The dataset consists of modern documents and archival ones with various formats, including document images and born-digital formats such as PDF. The annotated contents contain the table entities and cell entities in a document, while we do not deal with nested tables.

This "resized" version contains all the images from "Track B" (table recognition) resized so that the largest dimension (either width or height) is 1000px. The annotations were converted from XML to JSON and boxes are represented in Pascal VOC format (xmin, ymin, xmax, ymax).

For the modern dataset no training data is available for Track B.

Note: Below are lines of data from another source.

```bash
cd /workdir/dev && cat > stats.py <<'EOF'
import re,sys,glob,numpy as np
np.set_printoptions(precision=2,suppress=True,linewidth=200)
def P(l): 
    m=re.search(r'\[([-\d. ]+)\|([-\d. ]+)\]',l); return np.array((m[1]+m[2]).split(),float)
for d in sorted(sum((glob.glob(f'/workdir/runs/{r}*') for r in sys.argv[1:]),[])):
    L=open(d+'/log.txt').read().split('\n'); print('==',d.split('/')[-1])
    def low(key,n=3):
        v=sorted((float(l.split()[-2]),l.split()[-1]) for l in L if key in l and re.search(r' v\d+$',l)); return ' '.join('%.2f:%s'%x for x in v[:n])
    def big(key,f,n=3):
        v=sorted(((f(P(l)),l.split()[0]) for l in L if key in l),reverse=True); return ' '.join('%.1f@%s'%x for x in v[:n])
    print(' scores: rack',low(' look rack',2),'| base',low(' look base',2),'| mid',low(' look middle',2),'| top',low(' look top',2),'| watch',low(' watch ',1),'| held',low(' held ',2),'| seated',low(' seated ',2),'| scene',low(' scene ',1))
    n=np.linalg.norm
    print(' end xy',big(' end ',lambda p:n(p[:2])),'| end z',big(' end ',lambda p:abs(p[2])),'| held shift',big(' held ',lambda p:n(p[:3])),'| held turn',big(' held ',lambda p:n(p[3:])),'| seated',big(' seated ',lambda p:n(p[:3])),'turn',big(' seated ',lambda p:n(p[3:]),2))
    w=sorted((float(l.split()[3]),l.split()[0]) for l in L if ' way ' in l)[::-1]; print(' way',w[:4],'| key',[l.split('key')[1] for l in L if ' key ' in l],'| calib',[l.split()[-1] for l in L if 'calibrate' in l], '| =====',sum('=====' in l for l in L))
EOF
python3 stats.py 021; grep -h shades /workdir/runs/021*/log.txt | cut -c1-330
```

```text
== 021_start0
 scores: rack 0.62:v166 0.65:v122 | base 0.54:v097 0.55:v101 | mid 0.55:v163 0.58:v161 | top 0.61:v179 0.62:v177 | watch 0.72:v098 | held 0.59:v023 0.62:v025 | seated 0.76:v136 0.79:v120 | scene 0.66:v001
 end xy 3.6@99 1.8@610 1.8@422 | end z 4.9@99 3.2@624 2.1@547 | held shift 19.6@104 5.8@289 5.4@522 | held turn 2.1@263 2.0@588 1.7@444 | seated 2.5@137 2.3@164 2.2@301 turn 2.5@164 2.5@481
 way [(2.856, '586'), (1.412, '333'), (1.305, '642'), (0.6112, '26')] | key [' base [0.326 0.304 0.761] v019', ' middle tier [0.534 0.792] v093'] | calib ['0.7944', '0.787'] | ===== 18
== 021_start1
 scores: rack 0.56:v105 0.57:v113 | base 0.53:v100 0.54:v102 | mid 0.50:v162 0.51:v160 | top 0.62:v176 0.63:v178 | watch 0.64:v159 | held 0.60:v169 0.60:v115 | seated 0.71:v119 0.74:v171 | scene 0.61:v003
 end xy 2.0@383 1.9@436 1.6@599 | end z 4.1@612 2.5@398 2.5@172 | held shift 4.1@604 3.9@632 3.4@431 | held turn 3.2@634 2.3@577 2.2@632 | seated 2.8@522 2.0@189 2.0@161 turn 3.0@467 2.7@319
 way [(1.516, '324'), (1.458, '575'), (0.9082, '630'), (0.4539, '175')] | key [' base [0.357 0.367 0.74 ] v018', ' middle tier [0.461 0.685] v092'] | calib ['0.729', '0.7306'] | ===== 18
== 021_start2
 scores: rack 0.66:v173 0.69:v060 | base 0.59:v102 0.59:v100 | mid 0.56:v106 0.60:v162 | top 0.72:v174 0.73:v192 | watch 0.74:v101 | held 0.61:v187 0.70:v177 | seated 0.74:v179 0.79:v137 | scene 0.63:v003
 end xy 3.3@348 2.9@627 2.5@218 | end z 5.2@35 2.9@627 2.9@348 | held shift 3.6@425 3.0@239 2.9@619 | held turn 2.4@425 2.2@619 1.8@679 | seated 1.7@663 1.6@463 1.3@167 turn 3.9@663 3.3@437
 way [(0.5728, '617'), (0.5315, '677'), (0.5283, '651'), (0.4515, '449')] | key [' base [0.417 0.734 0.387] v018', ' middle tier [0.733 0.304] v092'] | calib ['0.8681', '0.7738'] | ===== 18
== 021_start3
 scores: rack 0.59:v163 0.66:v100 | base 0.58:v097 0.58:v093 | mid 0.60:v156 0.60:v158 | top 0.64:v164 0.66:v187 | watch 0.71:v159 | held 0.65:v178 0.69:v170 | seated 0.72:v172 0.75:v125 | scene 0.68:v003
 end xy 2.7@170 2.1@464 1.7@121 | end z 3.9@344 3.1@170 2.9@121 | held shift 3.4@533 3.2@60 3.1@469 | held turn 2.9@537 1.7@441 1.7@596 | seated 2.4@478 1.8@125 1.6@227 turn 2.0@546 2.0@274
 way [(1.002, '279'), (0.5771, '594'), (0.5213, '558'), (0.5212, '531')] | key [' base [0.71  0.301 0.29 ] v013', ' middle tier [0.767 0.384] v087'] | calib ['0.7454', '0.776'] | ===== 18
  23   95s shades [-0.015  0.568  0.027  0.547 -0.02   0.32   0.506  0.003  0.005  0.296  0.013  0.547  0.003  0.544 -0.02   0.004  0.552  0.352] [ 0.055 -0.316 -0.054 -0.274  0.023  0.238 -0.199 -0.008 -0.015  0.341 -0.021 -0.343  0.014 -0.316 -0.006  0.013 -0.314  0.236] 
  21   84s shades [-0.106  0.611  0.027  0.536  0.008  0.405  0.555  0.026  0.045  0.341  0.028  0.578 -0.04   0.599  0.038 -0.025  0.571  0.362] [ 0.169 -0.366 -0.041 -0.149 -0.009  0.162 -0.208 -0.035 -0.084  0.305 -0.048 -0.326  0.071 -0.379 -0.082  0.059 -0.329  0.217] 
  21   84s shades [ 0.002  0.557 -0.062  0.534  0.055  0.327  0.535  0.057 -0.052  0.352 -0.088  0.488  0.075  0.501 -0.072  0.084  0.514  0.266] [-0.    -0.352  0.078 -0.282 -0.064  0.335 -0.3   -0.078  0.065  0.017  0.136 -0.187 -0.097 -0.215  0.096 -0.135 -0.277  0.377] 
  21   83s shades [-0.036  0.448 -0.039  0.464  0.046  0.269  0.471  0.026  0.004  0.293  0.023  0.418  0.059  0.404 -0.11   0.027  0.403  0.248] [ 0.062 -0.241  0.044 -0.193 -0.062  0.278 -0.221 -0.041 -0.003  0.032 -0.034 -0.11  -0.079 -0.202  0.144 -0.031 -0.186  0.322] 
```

The original dataset did not contain "modern" tables or annotations for "Track B", so the supplement dataset was merged into it, and its annotations converted accordingly.

Dataset Structure

Data Instances

A sample from the training set is provided below :

{
    'image': <PIL.JpegImagePlugin.JpegImageFile image mode=L size=1000x729>,
    'width': 1000,
    'height': 729,
    'category': 'historical',
    'label': 0,
    'bboxes_table': [[...]],
    'bboxes_cell': [[...]]
}

Data Fields

  • image: A PIL.Image.Image object containing a document.
  • width: image's width.
  • height: image's height.
  • category: class label.
  • label: an int classification label.
  • bboxes_table: list of box coordinates in (xmin, ymin, xmax, ymax) format (Pascal VOC).
  • bboxes_cell: list of lists of box coordinates in (xmin, ymin, xmax, ymax) format (Pascal VOC) - the outer list matches the length of the bboxes_table list, and each of its elements is a list of cells.
Class Label Mappings
{
  "0": "historical",
  "1": "modern"
}

Data Splits

train test
# of examples 1200 390

Additional Information

Licensing Information

This dataset is a resized and reorganized version of ICDAR2019 cTDaR from the ICDAR 2019 Competition on Table Detection and Recognition, merged with its supplement, which is licensed under BSD 2-Clause License.